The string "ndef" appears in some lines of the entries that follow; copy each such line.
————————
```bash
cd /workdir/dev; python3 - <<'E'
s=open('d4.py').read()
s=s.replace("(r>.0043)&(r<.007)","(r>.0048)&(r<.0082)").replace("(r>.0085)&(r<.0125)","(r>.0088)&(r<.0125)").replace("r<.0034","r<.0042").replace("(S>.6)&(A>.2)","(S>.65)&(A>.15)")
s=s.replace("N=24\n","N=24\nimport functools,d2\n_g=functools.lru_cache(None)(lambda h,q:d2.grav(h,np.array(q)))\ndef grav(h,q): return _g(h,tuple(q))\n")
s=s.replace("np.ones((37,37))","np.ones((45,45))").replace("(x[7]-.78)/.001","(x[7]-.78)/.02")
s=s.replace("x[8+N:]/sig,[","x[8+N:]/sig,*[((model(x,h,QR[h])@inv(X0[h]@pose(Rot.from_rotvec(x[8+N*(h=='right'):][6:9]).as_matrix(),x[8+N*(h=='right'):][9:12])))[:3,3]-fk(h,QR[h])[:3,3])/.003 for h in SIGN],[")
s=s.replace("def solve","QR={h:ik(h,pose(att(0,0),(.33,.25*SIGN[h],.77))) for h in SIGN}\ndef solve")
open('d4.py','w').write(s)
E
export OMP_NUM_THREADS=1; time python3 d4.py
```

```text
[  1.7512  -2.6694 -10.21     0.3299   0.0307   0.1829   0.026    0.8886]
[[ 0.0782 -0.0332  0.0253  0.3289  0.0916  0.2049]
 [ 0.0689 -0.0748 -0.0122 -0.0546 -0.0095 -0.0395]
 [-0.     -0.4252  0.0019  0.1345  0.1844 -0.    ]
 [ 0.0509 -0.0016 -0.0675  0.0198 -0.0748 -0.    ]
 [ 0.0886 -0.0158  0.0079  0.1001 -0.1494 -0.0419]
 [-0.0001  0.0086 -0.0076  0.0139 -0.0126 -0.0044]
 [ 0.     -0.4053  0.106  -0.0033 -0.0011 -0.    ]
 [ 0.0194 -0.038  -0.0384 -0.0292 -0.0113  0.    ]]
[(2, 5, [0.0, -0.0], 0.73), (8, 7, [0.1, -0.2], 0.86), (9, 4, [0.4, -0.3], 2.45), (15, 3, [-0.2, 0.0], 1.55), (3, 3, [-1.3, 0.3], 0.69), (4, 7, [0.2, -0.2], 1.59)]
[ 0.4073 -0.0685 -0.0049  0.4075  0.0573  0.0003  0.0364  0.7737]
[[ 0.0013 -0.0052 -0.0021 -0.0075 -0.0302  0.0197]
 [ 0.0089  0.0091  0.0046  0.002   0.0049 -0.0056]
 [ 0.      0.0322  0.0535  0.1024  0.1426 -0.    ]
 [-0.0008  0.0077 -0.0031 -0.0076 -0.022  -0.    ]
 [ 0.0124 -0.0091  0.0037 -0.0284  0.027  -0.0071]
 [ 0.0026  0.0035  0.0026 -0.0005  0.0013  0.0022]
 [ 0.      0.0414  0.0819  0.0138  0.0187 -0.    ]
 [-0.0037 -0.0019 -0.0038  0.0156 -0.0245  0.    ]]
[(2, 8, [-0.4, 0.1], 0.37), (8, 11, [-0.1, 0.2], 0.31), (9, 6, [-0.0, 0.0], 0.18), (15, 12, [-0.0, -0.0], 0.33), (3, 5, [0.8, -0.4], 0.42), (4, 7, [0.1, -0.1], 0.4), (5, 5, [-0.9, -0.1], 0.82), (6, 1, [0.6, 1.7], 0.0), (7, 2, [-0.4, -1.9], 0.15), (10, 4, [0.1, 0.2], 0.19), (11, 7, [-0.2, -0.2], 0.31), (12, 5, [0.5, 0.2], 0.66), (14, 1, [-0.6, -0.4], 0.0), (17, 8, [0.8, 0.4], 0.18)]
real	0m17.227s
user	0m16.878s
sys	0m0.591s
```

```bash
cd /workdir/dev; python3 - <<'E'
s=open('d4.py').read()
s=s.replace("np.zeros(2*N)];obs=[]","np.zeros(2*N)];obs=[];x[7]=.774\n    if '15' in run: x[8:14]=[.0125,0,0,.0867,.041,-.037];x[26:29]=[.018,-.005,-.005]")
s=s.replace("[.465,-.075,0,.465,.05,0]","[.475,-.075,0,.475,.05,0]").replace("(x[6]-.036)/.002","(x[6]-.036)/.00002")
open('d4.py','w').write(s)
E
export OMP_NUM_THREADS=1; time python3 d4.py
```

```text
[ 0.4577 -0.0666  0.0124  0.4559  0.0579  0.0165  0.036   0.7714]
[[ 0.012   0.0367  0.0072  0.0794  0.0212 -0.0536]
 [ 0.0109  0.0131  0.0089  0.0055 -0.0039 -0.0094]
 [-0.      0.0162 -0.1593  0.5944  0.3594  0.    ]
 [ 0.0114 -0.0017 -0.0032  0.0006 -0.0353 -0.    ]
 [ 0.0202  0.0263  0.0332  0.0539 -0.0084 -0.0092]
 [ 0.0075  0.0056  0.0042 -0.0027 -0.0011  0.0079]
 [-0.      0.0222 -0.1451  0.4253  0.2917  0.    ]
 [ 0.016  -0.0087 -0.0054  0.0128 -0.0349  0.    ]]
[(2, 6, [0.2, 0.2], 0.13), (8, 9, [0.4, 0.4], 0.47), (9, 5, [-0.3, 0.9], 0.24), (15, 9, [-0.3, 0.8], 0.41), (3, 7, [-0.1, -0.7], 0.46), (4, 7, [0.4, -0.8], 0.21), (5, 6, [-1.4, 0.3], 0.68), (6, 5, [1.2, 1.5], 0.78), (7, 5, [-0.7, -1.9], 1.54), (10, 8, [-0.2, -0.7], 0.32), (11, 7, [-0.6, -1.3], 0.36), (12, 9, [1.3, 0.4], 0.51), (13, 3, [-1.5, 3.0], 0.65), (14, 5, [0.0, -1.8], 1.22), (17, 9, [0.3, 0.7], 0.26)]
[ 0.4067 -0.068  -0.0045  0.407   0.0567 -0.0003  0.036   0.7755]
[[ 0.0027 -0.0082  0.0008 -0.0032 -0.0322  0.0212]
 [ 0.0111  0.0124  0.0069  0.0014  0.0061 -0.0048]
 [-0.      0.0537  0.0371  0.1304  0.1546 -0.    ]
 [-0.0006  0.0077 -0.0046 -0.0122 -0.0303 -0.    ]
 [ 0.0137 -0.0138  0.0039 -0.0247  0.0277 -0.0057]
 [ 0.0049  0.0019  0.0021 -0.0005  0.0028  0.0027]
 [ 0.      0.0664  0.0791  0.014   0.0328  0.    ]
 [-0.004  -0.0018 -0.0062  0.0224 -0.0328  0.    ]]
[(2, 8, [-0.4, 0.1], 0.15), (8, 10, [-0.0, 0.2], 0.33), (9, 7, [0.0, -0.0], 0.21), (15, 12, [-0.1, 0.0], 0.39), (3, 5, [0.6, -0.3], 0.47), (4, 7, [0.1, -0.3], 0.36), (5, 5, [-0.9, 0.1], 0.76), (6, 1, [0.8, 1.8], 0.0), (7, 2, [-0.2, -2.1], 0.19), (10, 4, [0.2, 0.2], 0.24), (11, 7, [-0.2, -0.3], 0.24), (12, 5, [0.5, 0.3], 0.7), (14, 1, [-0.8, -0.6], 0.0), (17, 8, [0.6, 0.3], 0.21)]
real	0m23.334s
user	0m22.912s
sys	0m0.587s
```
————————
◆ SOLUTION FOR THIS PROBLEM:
s=s.replace("N=24\n","N=24\nimport functools,d2\n_g=functools.lru_cache(None)(lambda h,q:d2.grav(h,np.array(q)))\ndef grav(h,q): return _g(h,tuple(q))\n")
s=s.replace("def solve","QR={h:ik(h,pose(att(0,0),(.33,.25*SIGN[h],.77))) for h in SIGN}\ndef solve")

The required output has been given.